O conceito de responsabilidade moral, para Sartre, é a afirmação de um compromisso por parte dos seres humanos com as situações vividas. Responsabilidade é a consciência de ser o autor consciente do projeto existencial. O ser humano, ao tomar decisões que criam seu mundo e sua situação, é responsável pelo projeto. Assim, Sartre coloca a responsabilidade como uma consequência lógica da liberdade. Ele está comprometido com a situação que escolheu de forma completamente livre. Isso é uma alusão ao que foi dito antes sobre a situação e as responsabilidades envolvidas na escolha de uma situação particular.
Sartre não se considera, em primeiro lugar, um humanista. Ele se opõe ao marxismo e à religião em suas abordagens. Defende o existencialismo como uma doutrina de liberdade, responsabilidade, compromisso com a ação na situação e de natureza otimista. Assim, o existencialismo de Sartre representa um status moral e de responsabilidade. Como regra geral, o autor se opõe à concepção mais geral do ser humano, que o estabelece como uma ideia preconcebida: como um fim e superior. Essas ideias são reificações para Sartre, pois o homem nada mais é do que pura liberdade e possibilidade. Pode-se pensar o homem como uma transcendência contínua. Assim, o existencialismo se torna um humanismo transcendente ao conceber o homem como alguém capaz de projetar-se e ser responsável por sua existência, seja qual for a situação que escolhemos para viver.
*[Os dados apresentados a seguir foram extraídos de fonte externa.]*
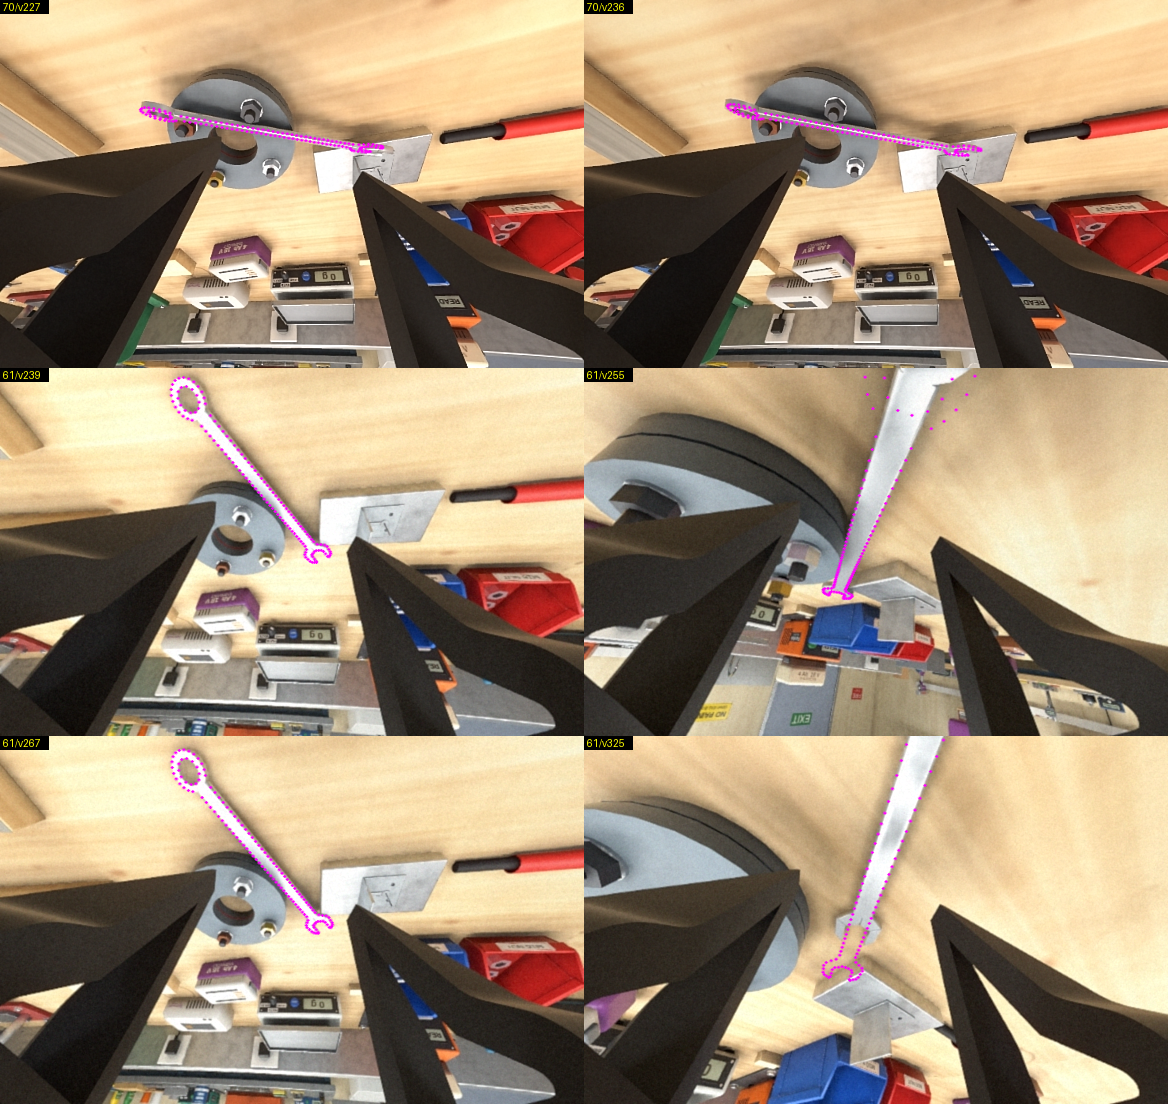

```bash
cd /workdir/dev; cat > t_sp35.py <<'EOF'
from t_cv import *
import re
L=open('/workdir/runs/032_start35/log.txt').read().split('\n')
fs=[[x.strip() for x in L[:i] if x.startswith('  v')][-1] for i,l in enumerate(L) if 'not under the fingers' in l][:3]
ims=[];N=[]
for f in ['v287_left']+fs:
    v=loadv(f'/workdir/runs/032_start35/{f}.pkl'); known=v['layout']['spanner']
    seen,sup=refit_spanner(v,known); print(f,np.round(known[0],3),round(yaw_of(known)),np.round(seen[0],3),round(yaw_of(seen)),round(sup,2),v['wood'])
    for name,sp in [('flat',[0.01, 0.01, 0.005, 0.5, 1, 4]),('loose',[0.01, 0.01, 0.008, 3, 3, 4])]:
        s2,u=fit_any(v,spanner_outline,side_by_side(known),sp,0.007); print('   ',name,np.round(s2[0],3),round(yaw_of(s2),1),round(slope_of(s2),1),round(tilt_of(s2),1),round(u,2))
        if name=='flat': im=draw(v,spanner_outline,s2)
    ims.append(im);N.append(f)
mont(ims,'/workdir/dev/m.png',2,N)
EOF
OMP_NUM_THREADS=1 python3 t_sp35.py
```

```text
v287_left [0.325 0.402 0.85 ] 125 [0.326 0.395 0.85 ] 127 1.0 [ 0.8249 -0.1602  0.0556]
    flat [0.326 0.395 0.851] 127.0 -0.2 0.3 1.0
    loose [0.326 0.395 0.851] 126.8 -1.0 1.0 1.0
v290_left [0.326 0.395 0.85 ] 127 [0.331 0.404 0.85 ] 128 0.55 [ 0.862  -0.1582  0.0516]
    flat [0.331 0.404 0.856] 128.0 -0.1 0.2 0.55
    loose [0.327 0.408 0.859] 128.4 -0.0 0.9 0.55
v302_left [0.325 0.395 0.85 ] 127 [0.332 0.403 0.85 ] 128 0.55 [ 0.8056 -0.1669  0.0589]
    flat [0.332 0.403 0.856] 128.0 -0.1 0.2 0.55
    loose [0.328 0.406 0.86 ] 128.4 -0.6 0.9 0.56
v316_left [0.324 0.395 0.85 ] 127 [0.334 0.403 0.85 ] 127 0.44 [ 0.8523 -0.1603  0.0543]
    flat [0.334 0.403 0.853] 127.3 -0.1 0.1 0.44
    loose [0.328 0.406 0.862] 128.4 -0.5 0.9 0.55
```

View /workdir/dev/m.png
Finalmente, é importante notar a Crítica da Razão Dialética de Sartre, que se situa no movimento histórico dos anos 1960. A totalidade faz parte da existência humana individual. Não se pode viver a liberdade individual fora do grupo social a que se pertence. A partir da razão dialética, o existencialismo é estabelecido como uma ideologia burguesa parasitária. Contudo, Sartre considera o marxismo como o contexto filosófico de seu tempo, e a visão adequada da liberdade é o materialismo histórico marxista. Isso significa que o indivíduo é livre quando faz parte do processo dialético histórico. Sartre acredita que a história verdadeiramente dialética é feita por grupos humanos. Estes são os grupos que veem sua própria liberdade na liberdade dos outros e se sincronizam para agir e transformar a sociedade, concordando com a expressão da liberdade. Eles estão em sintonia com a expressão da liberdade individual. Mas, para Sartre, a existência humana é individual, porque o projeto é o trabalho de um indivíduo. E a liberdade, portanto, também tem um caráter individual. Embora devamos ter em mente que um indivíduo sozinho não pode mudar a história, por maior que seja sua liberdade individual. A mudança histórica nunca pode ser um projeto individual, mas deve ser um projeto em grupo, onde, como explicado acima, há a mesma expressão de liberdade.